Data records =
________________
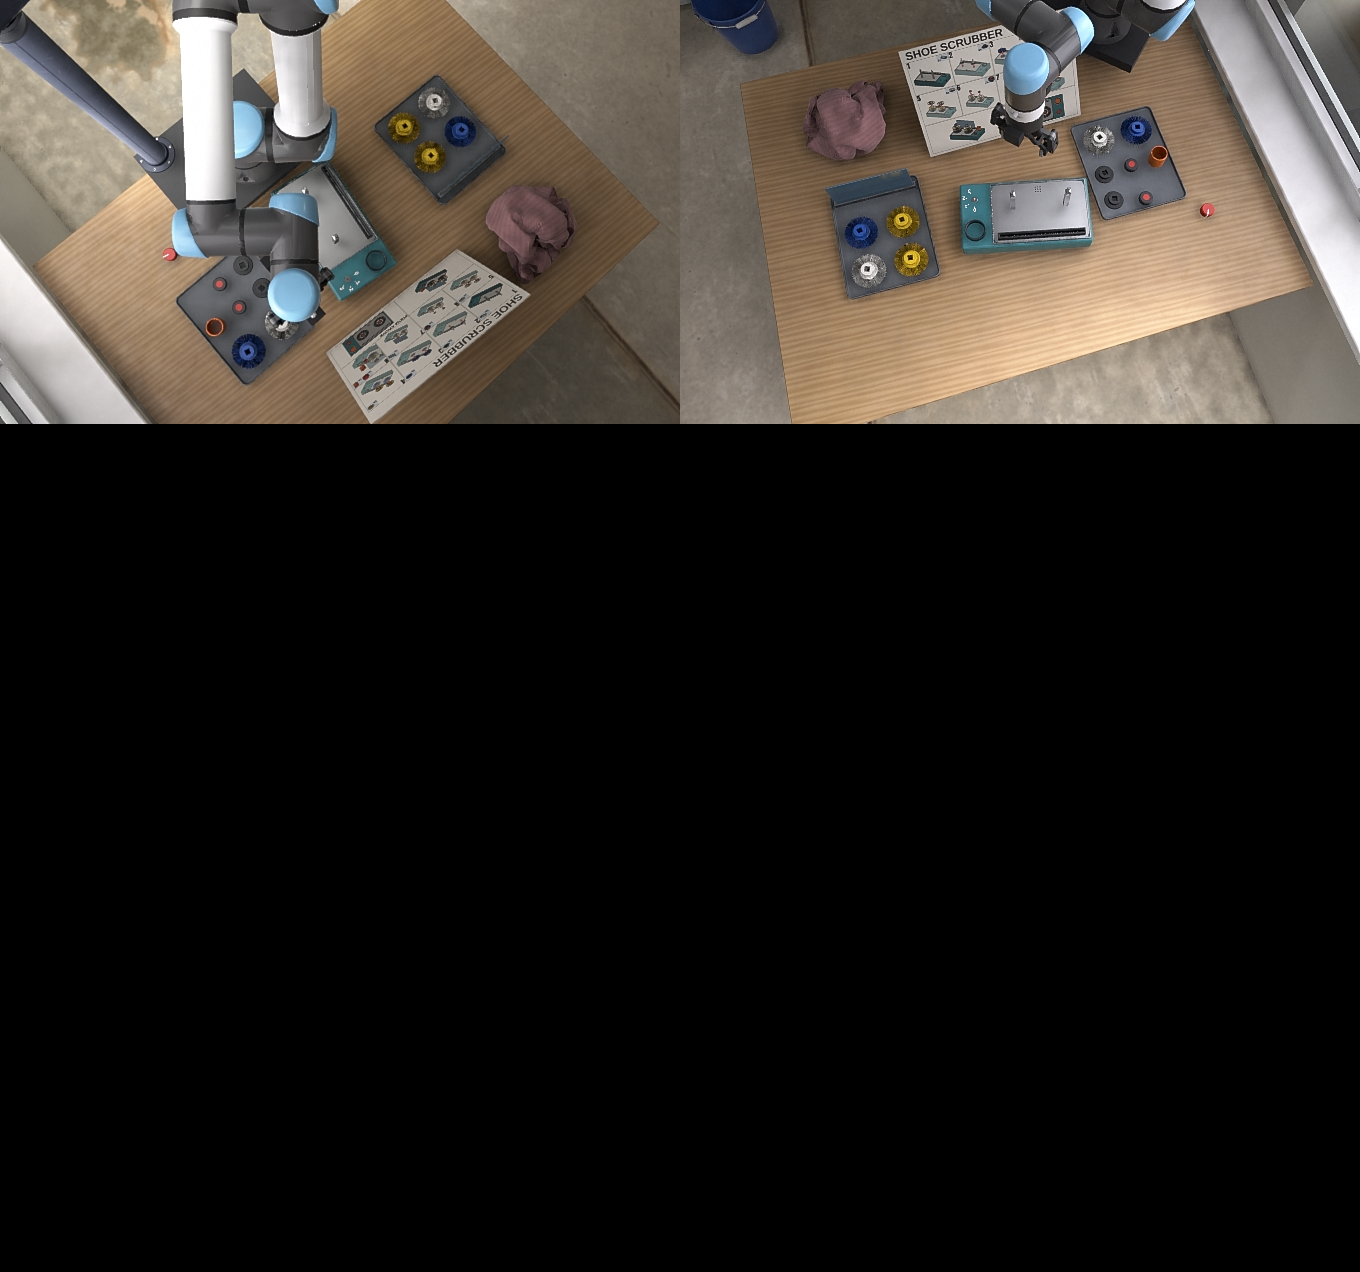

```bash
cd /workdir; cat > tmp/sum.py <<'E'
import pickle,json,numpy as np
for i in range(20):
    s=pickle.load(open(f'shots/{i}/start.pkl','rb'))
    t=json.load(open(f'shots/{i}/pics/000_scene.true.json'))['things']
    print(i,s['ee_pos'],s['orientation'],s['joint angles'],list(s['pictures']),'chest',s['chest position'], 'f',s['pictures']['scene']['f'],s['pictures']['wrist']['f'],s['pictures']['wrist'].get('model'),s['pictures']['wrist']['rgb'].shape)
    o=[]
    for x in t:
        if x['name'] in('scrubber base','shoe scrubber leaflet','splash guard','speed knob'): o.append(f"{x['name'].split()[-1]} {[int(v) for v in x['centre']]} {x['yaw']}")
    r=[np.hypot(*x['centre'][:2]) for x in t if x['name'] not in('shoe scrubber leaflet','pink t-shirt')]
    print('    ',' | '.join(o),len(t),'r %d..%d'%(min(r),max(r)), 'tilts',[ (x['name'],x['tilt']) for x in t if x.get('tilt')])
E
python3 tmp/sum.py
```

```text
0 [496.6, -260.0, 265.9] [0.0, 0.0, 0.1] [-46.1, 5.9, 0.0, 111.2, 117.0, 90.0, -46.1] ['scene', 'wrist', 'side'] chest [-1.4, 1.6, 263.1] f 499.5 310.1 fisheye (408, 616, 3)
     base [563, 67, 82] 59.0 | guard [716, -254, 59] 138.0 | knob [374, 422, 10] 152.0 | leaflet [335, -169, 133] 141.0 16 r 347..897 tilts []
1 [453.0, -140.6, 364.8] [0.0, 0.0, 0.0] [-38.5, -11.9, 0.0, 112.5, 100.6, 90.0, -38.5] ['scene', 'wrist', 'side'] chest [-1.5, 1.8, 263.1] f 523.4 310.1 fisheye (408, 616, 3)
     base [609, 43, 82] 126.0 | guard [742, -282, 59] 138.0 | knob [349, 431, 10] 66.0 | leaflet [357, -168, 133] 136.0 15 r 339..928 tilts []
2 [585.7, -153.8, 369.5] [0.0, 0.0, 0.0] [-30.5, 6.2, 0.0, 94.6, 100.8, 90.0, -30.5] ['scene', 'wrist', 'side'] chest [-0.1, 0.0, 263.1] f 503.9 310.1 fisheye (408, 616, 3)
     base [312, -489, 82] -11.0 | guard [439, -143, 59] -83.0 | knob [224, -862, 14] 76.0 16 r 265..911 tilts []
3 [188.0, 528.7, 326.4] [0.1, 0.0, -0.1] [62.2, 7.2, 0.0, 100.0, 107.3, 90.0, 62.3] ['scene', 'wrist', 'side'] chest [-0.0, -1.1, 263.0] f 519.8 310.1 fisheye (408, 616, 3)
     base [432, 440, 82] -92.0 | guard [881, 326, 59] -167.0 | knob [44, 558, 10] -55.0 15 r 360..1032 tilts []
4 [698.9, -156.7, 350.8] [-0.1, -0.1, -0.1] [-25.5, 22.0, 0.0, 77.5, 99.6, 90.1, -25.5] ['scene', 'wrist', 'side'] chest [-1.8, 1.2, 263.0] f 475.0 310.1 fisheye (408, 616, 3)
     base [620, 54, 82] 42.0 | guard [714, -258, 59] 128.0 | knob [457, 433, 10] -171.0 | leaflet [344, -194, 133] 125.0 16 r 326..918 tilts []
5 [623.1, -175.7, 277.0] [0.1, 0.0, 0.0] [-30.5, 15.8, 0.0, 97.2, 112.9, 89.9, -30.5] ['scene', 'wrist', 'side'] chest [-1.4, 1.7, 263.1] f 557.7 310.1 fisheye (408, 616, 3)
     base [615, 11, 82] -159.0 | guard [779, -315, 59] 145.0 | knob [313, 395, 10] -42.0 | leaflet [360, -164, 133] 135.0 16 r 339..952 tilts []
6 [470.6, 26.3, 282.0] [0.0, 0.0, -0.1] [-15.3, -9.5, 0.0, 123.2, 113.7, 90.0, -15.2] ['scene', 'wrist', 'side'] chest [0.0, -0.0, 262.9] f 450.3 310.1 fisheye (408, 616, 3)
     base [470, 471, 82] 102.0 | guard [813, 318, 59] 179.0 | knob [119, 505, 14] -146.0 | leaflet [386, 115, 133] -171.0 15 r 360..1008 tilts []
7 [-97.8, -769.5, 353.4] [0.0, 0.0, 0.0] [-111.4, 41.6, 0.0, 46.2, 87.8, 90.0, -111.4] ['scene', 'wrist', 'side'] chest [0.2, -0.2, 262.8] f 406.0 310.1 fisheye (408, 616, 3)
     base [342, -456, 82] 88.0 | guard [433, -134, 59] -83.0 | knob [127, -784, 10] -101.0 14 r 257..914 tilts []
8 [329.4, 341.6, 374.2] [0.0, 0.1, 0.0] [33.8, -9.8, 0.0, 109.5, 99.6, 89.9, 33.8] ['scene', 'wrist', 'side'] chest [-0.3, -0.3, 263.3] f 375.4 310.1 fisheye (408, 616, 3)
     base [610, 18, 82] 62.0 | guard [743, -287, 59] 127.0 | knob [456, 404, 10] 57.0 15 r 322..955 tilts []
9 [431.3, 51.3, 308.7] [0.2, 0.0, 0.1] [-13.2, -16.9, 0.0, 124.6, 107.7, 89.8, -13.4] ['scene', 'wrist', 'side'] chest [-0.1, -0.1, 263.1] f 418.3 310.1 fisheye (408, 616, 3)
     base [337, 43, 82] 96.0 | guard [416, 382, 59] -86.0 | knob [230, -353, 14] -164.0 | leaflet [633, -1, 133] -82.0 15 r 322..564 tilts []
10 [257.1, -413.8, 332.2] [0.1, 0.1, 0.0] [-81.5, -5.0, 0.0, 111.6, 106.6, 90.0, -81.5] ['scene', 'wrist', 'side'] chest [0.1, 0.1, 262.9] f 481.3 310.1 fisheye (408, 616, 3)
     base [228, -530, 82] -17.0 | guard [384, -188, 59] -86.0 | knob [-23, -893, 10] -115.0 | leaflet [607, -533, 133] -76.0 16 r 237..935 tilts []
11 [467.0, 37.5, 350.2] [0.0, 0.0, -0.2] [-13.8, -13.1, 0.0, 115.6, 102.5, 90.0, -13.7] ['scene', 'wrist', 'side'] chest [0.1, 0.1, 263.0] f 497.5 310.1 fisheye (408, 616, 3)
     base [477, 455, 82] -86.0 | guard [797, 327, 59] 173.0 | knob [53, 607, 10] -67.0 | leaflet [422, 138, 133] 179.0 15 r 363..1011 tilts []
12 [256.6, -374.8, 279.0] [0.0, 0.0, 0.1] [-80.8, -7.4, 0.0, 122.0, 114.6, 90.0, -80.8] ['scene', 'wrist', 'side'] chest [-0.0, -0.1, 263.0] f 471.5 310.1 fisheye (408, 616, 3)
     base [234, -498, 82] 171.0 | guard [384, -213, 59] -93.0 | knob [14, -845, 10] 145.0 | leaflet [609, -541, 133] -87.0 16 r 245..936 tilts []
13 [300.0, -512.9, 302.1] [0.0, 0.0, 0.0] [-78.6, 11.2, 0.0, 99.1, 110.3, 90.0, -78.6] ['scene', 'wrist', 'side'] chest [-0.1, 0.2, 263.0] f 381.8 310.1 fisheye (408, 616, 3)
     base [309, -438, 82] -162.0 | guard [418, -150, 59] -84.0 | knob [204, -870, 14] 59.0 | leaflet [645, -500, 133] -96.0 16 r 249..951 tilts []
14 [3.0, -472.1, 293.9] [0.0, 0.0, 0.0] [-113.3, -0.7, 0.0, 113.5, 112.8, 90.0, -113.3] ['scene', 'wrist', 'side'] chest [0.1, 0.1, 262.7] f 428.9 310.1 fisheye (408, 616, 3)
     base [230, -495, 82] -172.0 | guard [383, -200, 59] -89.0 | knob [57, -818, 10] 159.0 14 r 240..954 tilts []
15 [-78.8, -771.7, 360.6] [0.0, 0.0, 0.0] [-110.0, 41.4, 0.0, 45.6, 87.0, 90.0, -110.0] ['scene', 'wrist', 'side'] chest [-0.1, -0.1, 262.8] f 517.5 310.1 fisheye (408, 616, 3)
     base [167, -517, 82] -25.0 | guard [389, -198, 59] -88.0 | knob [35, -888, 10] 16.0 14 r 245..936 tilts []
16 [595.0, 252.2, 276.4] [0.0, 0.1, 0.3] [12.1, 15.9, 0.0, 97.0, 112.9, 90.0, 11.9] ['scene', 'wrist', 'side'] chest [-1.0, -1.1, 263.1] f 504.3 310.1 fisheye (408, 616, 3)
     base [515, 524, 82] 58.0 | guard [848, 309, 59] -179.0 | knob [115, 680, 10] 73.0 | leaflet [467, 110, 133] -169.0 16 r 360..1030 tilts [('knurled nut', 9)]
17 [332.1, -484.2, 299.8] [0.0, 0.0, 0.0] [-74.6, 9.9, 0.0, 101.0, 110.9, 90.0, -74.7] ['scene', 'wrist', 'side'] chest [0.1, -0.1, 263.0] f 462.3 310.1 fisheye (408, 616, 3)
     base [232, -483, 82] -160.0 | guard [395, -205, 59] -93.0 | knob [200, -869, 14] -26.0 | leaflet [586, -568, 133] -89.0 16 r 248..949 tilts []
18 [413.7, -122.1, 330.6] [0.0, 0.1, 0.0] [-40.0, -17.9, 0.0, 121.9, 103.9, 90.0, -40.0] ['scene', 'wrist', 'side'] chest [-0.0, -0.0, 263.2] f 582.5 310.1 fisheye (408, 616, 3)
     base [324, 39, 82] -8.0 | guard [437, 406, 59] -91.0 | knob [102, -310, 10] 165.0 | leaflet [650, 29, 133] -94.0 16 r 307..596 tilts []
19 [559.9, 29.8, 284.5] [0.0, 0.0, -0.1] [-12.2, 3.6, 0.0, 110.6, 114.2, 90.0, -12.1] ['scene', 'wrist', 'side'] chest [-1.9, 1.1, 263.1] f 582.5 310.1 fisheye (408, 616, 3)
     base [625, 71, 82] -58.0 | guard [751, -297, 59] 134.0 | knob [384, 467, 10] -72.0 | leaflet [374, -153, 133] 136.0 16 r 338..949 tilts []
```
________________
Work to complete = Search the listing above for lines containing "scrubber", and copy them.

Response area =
        if x['name'] in('scrubber base','shoe scrubber leaflet','splash guard','speed knob'): o.append(f"{x['name'].split()[-1]} {[int(v) for v in x['centre']]} {x['yaw']}")
    r=[np.hypot(*x['centre'][:2]) for x in t if x['name'] not in('shoe scrubber leaflet','pink t-shirt')]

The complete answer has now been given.